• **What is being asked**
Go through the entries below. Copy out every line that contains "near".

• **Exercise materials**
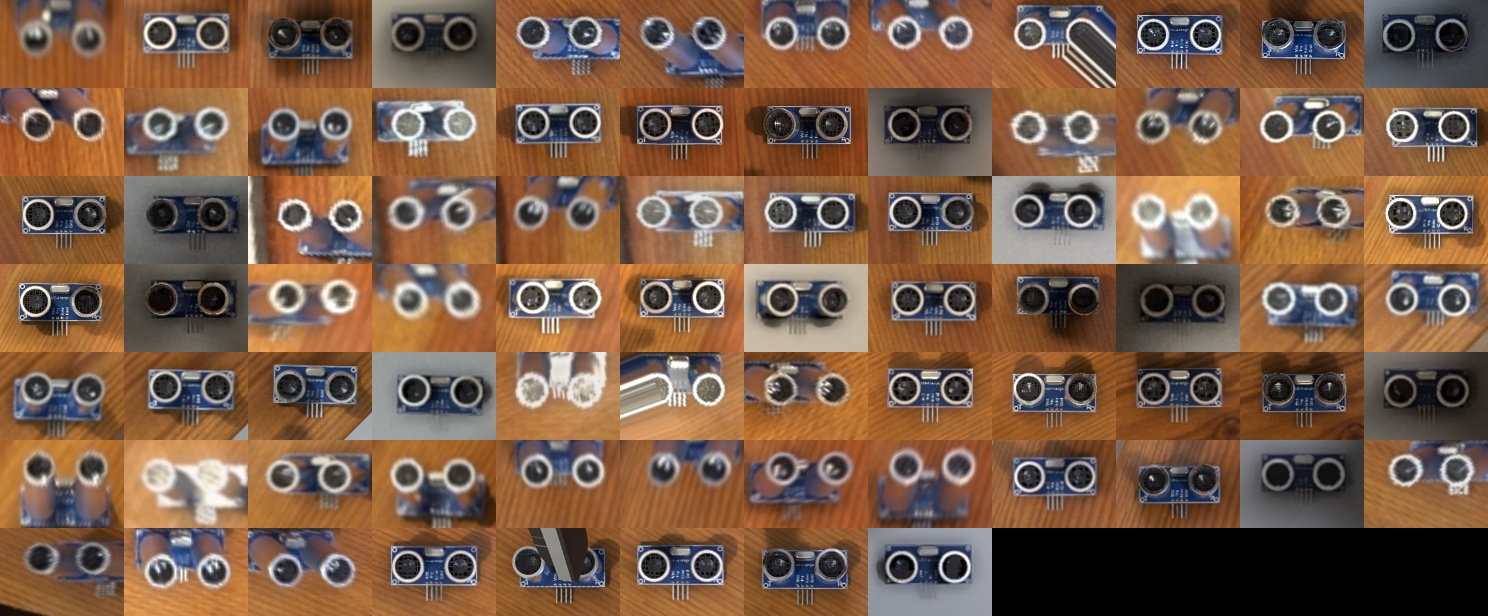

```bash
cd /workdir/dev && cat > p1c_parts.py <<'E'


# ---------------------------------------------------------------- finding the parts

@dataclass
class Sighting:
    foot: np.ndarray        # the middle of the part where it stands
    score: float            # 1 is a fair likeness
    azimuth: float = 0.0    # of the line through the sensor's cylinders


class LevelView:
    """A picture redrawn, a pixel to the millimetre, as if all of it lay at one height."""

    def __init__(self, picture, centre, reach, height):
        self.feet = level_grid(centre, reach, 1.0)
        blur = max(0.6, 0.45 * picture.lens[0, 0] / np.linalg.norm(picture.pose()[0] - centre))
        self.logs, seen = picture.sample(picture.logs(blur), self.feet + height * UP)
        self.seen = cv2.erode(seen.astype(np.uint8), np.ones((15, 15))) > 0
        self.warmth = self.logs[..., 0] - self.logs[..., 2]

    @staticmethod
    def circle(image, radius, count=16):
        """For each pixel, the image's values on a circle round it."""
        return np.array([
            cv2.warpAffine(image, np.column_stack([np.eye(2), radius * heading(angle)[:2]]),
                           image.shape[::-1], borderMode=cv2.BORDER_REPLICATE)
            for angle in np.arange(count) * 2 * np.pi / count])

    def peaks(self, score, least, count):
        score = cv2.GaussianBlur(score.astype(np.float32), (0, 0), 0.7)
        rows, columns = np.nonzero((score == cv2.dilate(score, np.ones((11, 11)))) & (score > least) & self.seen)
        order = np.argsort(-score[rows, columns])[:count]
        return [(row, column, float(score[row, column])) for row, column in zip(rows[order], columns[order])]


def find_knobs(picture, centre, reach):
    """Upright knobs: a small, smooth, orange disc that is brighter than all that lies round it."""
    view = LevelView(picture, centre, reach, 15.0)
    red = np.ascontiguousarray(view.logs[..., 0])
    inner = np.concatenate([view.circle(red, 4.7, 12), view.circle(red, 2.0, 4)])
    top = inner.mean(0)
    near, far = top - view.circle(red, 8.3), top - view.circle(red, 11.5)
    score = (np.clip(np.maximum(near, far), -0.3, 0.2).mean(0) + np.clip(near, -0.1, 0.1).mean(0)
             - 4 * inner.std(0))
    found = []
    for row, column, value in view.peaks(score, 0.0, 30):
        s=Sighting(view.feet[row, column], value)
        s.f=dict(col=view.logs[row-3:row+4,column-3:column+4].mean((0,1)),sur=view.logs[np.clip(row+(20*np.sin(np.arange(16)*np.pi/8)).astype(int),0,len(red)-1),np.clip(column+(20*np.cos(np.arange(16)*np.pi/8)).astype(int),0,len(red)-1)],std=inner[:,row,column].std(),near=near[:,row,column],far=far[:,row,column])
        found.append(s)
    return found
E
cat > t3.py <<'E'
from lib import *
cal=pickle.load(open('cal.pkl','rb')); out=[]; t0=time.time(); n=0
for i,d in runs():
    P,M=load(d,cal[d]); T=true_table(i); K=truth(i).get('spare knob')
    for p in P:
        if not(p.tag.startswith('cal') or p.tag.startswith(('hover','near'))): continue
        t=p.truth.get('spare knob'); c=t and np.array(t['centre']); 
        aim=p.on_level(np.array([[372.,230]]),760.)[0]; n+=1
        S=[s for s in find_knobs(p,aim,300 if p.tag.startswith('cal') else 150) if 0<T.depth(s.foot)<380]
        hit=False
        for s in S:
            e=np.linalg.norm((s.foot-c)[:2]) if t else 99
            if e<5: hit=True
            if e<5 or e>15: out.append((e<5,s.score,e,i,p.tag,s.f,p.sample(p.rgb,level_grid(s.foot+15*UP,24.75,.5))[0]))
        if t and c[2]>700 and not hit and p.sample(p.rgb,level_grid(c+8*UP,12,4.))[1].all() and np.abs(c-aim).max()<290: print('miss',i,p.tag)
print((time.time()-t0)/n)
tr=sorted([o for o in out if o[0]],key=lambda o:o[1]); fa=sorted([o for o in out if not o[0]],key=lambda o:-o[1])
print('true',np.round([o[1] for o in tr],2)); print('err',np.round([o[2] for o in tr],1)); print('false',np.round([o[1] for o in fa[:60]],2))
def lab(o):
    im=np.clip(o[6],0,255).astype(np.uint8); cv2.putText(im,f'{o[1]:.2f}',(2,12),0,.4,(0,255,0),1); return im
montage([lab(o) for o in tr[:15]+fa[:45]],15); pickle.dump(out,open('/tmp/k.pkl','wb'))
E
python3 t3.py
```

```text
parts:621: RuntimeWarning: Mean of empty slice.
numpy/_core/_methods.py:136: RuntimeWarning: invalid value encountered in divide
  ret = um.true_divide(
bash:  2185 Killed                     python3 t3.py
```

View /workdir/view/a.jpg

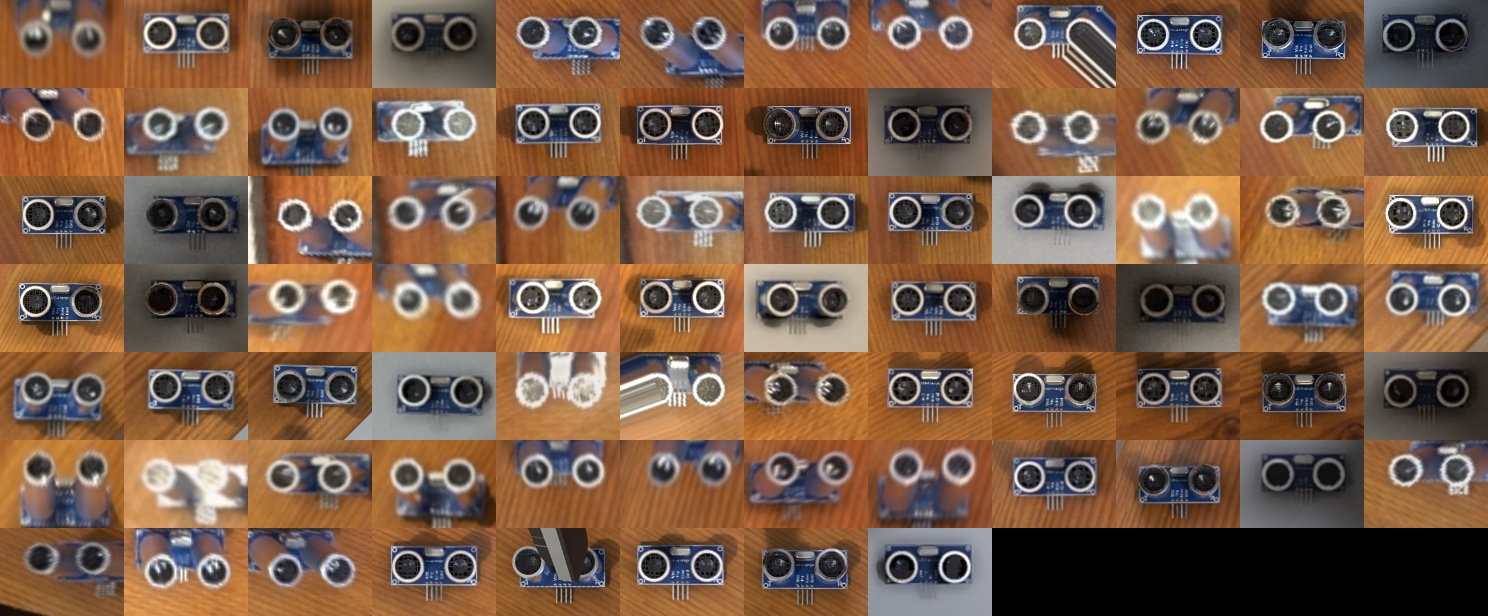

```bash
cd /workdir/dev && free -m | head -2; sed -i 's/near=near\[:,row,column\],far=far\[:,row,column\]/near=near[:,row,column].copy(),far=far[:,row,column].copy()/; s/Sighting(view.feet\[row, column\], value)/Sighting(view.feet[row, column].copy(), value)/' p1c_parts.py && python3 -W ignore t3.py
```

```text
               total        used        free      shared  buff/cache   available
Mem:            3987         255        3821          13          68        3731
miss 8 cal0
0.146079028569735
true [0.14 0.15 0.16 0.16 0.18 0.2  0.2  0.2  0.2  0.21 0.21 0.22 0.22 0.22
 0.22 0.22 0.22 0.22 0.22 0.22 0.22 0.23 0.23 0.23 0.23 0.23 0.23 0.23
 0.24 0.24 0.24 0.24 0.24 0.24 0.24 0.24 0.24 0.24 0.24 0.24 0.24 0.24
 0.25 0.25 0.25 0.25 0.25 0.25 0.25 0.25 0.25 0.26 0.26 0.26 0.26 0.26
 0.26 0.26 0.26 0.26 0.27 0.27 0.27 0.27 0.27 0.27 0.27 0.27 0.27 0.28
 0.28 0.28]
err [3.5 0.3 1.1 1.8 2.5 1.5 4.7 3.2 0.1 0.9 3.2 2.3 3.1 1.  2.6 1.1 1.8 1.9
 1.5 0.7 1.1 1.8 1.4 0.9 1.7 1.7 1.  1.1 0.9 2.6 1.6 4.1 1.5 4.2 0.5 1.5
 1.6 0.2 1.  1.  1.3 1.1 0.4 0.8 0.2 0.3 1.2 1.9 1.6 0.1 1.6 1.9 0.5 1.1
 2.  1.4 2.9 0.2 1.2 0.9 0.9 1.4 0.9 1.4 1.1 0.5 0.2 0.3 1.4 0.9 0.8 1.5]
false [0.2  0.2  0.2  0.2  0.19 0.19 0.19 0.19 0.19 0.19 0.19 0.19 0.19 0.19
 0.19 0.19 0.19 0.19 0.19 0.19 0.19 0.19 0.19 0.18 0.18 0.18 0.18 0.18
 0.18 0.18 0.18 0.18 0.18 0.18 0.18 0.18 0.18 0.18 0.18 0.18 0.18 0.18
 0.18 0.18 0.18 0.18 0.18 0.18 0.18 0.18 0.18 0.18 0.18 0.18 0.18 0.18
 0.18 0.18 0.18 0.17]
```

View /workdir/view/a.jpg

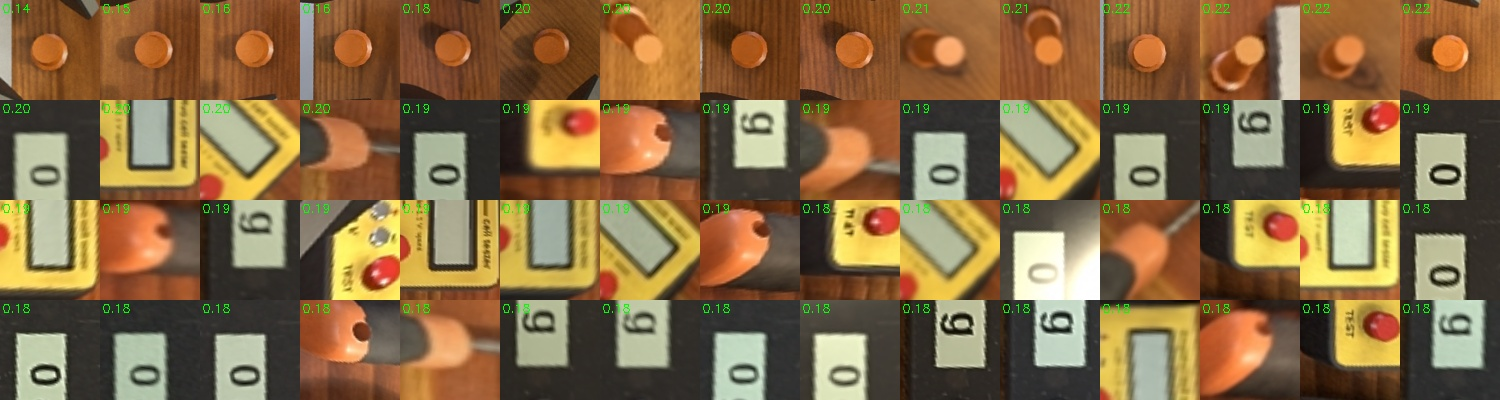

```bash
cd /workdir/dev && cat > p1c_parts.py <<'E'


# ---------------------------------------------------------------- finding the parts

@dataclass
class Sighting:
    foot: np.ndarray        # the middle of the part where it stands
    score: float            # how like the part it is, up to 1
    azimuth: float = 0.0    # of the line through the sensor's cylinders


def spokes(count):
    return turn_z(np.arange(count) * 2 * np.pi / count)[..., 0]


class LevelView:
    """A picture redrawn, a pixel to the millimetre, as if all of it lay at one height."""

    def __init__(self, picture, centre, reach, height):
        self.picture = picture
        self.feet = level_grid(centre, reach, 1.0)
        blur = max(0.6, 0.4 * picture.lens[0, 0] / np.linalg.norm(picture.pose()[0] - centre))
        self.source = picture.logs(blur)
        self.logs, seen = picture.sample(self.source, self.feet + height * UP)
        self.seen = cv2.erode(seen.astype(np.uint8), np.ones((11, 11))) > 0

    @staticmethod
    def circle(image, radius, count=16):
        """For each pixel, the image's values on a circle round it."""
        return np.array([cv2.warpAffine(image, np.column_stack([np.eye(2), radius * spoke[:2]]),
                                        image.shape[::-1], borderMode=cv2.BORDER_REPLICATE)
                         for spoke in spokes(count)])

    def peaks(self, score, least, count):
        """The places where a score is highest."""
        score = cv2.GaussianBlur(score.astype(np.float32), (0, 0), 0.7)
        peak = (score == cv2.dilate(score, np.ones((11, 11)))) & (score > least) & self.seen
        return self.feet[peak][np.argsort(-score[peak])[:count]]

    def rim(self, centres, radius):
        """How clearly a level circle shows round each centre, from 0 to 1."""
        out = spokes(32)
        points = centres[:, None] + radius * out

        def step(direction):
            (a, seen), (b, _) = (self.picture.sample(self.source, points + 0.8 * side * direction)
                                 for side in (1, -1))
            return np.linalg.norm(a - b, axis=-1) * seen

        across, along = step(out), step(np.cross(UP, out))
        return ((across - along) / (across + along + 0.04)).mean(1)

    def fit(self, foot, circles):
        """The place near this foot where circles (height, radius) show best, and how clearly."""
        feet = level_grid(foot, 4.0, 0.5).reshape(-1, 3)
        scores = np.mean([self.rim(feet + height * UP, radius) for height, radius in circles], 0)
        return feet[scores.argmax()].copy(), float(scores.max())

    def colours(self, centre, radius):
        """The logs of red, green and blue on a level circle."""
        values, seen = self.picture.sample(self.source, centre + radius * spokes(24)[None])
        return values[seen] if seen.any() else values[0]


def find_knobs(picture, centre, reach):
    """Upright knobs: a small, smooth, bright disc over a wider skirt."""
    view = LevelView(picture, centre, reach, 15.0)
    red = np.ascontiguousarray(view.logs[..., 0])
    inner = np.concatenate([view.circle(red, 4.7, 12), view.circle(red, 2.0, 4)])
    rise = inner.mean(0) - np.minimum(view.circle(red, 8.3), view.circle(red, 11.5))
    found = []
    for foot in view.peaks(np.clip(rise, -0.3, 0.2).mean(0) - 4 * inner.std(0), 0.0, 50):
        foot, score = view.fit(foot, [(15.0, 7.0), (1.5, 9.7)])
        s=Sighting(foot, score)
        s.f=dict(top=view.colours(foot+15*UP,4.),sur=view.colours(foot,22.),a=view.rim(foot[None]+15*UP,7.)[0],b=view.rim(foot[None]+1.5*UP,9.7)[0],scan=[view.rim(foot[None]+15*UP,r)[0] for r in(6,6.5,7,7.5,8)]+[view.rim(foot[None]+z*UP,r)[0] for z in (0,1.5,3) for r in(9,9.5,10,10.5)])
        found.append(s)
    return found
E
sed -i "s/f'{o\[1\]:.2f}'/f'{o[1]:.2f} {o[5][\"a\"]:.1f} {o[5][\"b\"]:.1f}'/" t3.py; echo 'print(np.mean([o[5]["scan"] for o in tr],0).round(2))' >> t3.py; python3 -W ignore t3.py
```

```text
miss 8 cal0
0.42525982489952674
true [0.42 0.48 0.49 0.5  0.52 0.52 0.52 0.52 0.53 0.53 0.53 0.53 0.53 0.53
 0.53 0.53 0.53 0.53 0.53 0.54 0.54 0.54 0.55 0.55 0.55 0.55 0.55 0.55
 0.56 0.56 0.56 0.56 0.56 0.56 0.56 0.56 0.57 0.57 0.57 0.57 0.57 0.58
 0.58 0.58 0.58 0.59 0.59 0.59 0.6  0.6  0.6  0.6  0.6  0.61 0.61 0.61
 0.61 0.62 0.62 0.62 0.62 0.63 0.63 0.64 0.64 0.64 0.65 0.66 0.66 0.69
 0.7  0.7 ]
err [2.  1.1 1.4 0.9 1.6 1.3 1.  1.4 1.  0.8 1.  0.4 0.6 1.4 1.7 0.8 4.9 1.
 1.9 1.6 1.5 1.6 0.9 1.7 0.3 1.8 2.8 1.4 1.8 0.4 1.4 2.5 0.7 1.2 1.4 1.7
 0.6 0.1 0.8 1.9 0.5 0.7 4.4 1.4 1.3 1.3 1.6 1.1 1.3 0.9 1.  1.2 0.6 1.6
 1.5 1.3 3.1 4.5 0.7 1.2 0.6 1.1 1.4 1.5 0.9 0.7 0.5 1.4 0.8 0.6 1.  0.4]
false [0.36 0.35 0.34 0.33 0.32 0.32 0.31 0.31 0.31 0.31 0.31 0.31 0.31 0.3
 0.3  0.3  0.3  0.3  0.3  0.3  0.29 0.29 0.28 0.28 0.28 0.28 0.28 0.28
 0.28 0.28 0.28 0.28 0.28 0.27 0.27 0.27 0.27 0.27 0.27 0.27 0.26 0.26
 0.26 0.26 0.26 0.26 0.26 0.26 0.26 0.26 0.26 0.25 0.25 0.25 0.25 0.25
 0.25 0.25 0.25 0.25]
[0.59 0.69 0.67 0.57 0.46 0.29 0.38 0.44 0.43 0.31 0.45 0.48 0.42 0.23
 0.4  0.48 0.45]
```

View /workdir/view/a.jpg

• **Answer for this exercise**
    near, far = top - view.circle(red, 8.3), top - view.circle(red, 11.5)
    score = (np.clip(np.maximum(near, far), -0.3, 0.2).mean(0) + np.clip(near, -0.1, 0.1).mean(0)
        s.f=dict(col=view.logs[row-3:row+4,column-3:column+4].mean((0,1)),sur=view.logs[np.clip(row+(20*np.sin(np.arange(16)*np.pi/8)).astype(int),0,len(red)-1),np.clip(column+(20*np.cos(np.arange(16)*np.pi/8)).astype(int),0,len(red)-1)],std=inner[:,row,column].std(),near=near[:,row,column],far=far[:,row,column])
        if not(p.tag.startswith('cal') or p.tag.startswith(('hover','near'))): continue
cd /workdir/dev && free -m | head -2; sed -i 's/near=near\[:,row,column\],far=far\[:,row,column\]/near=near[:,row,column].copy(),far=far[:,row,column].copy()/; s/Sighting(view.feet\[row, column\], value)/Sighting(view.feet[row, column].copy(), value)/' p1c_parts.py && python3 -W ignore t3.py
        """The place near this foot where circles (height, radius) show best, and how clearly."""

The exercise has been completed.